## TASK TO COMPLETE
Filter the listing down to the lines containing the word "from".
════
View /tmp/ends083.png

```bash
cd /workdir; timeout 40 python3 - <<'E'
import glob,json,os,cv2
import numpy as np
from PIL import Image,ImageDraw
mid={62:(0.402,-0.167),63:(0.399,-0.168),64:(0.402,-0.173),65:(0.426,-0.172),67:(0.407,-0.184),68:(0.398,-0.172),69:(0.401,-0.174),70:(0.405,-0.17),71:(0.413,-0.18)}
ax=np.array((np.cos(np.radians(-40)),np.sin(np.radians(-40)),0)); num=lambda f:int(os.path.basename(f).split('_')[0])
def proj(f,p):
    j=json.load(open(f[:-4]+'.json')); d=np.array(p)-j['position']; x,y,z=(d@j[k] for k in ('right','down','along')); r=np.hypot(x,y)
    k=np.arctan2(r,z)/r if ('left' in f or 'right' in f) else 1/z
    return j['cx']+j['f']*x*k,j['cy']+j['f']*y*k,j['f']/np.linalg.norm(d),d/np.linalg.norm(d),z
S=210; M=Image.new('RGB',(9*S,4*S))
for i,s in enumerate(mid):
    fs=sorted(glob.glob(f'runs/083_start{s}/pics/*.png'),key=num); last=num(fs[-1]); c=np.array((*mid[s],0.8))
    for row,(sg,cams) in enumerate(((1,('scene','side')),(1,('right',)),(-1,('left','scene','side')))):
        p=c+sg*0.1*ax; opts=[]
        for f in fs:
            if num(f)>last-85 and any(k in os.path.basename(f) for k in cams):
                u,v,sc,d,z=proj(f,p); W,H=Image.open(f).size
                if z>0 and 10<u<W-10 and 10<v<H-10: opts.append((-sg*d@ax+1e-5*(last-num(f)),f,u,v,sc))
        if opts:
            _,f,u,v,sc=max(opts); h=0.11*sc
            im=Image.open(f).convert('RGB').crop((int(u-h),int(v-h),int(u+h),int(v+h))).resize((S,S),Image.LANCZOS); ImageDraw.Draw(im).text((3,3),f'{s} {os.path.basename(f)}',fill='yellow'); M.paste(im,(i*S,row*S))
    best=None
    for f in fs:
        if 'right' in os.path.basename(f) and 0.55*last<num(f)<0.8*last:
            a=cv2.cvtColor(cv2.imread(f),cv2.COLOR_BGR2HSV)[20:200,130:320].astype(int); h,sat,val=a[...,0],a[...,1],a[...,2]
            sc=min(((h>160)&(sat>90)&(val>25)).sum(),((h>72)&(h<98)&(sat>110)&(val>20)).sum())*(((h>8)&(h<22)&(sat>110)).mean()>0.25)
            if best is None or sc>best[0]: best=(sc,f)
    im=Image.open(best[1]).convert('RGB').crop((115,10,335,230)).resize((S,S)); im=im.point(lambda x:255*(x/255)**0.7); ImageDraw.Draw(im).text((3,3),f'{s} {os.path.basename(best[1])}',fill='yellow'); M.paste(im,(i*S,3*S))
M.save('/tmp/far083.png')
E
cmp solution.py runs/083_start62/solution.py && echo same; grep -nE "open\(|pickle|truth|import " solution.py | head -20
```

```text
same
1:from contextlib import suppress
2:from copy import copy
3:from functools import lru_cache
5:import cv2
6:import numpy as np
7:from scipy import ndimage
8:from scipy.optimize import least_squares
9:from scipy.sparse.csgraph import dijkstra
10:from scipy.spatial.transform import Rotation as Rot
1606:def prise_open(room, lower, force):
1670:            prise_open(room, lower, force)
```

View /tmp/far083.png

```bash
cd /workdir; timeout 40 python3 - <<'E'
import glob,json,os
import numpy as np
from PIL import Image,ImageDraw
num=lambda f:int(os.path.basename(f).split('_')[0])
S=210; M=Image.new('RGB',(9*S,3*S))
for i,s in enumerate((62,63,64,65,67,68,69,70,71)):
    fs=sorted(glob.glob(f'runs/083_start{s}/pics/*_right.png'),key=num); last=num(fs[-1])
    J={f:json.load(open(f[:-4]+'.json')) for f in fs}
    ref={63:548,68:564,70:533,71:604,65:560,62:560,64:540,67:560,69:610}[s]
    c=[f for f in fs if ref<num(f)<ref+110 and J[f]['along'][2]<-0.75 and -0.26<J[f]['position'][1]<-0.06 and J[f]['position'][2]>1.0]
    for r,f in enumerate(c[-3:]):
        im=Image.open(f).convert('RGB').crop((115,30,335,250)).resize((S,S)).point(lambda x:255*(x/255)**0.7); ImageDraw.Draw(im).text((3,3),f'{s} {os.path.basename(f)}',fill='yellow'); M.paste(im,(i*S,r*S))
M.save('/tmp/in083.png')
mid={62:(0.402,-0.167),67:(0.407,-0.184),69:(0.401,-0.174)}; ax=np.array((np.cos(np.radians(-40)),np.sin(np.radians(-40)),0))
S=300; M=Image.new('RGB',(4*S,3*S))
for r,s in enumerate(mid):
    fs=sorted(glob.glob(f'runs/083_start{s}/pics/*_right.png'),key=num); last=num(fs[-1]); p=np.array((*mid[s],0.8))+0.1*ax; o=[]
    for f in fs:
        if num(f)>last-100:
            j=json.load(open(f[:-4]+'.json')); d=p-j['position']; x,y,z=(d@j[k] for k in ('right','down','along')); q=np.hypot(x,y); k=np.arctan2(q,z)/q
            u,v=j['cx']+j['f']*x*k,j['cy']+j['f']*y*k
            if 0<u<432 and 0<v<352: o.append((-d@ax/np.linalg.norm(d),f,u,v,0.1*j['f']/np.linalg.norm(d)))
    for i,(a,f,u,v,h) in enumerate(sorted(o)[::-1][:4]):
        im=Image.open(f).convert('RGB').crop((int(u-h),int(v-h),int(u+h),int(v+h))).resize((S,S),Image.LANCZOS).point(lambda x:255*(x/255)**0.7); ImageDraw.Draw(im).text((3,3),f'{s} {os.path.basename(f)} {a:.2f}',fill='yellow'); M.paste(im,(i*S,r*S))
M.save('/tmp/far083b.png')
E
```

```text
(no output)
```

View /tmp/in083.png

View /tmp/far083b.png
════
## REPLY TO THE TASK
from PIL import Image,ImageDraw
1:from contextlib import suppress
2:from copy import copy
3:from functools import lru_cache
7:from scipy import ndimage
8:from scipy.optimize import least_squares
9:from scipy.sparse.csgraph import dijkstra
10:from scipy.spatial.transform import Rotation as Rot
from PIL import Image,ImageDraw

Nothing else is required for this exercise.